Vital signs

Find opportunities for improvement

Another way to get feedback on how your organization is doing is to simply ask the people who work for you. When Penrose became president and CEO of St. Jude, he rejuvenated a tradition that the organization’s previous leader began: the employee forum. Under Penrose, the forum became a quarterly meeting in which every one of St. Jude’s employees is invited to hear him speak about the hospital’s goals and ask him any questions that may be on their minds. Encouraging two-way communication can help give you a different perspective.

“This is a big organization,” he says. “We have almost 3,000 employees working for this hospital. Trying to communicate a single vision to that many people is not easy.”

Penrose usually speaks for the first 20 minutes of the one-hour session; the remaining 40 minutes is a town-hall format.

When you find opportunities for improvement, you need to have a plan in place to deal with them. At St. Jude, Penrose pulled a team of people together to identify any potential barriers to perfect performance.

The outcomes department is composed of members of St. Jude’s quality department, and it is responsible for finding and closing any gaps between St. Jude’s actual performance level and its goal of perfect care.

Whenever the organization notices a particular area that could use improvement, this team is called in to investigate. Penrose staffed it with employees who are skilled at determining the cause of a problem and developing solutions.
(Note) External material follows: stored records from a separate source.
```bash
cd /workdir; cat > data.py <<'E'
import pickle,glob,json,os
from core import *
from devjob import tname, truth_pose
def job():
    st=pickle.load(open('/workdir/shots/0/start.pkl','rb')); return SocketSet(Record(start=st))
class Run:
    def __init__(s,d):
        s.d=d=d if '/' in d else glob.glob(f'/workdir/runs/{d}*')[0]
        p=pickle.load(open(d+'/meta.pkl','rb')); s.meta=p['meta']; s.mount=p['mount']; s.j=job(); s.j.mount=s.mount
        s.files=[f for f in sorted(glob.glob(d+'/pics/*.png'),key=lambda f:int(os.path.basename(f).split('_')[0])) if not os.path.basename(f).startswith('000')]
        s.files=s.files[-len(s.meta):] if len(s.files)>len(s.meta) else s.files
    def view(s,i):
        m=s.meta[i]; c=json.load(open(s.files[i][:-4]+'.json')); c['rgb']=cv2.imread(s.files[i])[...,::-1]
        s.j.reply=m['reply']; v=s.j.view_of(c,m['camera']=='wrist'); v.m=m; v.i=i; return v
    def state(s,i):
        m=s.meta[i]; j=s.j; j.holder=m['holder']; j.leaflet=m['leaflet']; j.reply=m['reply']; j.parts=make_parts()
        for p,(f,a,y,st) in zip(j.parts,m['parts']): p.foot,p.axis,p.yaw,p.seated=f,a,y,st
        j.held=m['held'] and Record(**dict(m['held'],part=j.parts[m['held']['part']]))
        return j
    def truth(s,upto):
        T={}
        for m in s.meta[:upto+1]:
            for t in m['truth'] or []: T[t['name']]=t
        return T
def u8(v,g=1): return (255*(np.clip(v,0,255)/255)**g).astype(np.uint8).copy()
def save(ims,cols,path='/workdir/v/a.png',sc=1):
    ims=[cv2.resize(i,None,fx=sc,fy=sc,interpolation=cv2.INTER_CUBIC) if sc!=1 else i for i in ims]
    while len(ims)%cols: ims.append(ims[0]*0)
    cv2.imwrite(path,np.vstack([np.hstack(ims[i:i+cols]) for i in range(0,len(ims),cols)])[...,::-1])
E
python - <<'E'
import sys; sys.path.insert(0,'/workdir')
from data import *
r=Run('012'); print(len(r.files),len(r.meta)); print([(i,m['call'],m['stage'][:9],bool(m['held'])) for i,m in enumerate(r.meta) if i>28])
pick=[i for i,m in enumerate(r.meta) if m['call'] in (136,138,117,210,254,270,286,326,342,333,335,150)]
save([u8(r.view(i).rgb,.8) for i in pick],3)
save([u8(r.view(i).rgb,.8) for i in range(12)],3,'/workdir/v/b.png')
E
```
“If they see a failure on our part, they will do a root-cause analysis to identify the cause,” he says. “Then, they’ll try to understand if it was a one-time event or do we have exposure for this failure to occur again.”

“If it is an isolated type of cause, they may be able to put a simple fix in place. If it is more systemic, then they’ll probably pull a process improvement team together to address the cause and find a remedy and implement that remedy.”

That process improvement team needs to include several employees who are familiar with the work that needs improvement. If the system itself needs to be fixed, the first thing that needs to be done is determining what Penrose calls “standard work.”

“On the road to perfect, we have a much higher probability of reaching perfect if we are doing standard work — if we are approaching our work the same, every time, with every patient,” he says.

“We understand that every patient is unique and has unique needs, but a lot of what we do is process-oriented. The more we can standardize around those processes, the more likely we are to get it right every time.”

To determine which processes should be standardized, the team assigned to the problem researches that system’s metrics and patient outcomes. The root-cause analysis begins where the gaps in performance occur and trends are identified. The volume and frequency of failures as recorded in the metrics and as shown in the trends leads to the trouble spots upon which the organization must focus.